2.4. Toxicity test The test was performed according to the standard guideline ISO 15952:2006 (E) (ISO, 2006). The final treatment concentrations were 14, 24, 40, 69, 118, 200, and 340 mg TCS kg 1 soil DW (dry weight) with a common ratio of 1.7. In addition, a control and a solvent control (acetone) were tested in parallel. Three replicates per treatment were used. Six juvenile snails were randomly selected for each container containing a 1-cm layer of 140 g soil. The snails were fed randomly with pieces of fresh lettuce put in a petri dish. The test duration was 28 d. The test ran at 20.0 ± 0.5 °C under a 16:8 (light:dark) photoperiod. Soil moisture content was maintained at its initial level by regular spraying with ultrapure water. The containers were cleaned and the food was renewed three times a week. At days 14 and 28, the organisms were counted and weighed, and shell diameter and total food intake were measured.

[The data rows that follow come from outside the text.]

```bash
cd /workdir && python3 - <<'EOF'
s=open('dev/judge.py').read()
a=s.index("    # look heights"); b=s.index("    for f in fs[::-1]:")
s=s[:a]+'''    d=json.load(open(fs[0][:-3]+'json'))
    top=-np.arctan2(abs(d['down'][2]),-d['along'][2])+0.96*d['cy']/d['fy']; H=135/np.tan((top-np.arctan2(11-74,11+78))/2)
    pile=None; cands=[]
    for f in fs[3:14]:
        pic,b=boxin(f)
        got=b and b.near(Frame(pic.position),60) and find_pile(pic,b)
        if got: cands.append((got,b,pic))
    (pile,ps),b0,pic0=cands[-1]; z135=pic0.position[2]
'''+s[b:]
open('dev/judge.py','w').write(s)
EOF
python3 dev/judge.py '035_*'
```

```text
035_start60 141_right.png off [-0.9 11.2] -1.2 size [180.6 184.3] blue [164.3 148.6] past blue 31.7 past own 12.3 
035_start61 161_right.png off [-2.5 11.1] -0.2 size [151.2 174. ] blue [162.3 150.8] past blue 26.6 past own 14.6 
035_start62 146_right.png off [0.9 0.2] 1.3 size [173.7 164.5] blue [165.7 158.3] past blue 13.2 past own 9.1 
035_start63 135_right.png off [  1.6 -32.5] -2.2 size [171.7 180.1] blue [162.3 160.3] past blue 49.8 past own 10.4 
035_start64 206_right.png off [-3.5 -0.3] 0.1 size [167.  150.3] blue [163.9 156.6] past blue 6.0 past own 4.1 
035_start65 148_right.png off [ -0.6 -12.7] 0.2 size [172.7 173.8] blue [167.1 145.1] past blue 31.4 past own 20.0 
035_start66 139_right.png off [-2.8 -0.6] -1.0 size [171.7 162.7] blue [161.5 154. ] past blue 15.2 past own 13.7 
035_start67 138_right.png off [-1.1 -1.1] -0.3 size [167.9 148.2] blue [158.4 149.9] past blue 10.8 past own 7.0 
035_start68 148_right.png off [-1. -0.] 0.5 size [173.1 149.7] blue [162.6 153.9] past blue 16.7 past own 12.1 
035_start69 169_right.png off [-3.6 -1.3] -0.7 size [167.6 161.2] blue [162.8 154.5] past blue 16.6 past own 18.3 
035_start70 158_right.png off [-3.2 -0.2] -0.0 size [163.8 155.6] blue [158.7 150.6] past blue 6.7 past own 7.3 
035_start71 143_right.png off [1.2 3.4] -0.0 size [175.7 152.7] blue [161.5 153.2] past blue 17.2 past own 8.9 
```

2.5. Biochemical assays The test procedures were the same as above. The snail extracts were prepared at days 14 and 28. All procedures were carried out at 4 °C. The whole soft body was removed from the shell, and thereafter the foot and the viscera were separated (Vaufleury and Pihan, 2002). The viscera were analyzed in this study because they contain the digestive gland. The method used for enzyme extraction was adopted from a previous study (Liang et al., 2013). In brief, the viscera part was homogenized in an ice-cold Tris–HCl buffer (0.25 M sucrose, 0.1 M Tris–HCl, 1 mM EDTA, pH 7.4) with a ratio of 1:9 (w/v). The homogenates were centrifuged at 10 000 g for 30 min at 4 °C. The supernatant was used for the analysis of enzymes and protein determination. The activity of SOD, CAT, and POD was determined as described by McCord and Fridovich (1969), Lyttle and DeSombre (1977), and Aebi (1984), respectively. Protein content was determined according to Bradford (1976) using bovine serum albumin as the standard. Lipid peroxidation was measured using the thiobarbituric acid test for MDA according to Ohkawa et al. (1979).

2.6. Statistical analysis Data were expressed as mean ± standard deviation (SD) and checked for homogeneity of variance by using Levene’s test. Statistical analyses were performed with one-way analysis of variance (ANOVA). The least significant differences (LSD) test was used for comparing the significance of differences between blank and treatment groups. A p value less than 0.05 or 0.01 was considered to be statistically significant. The no observed effect concentration (NOEC) was defined as the highest concentration that did not result in a significant effect compared with the control. SPSS 20.0 and OriginLab 8.0 were used in this study.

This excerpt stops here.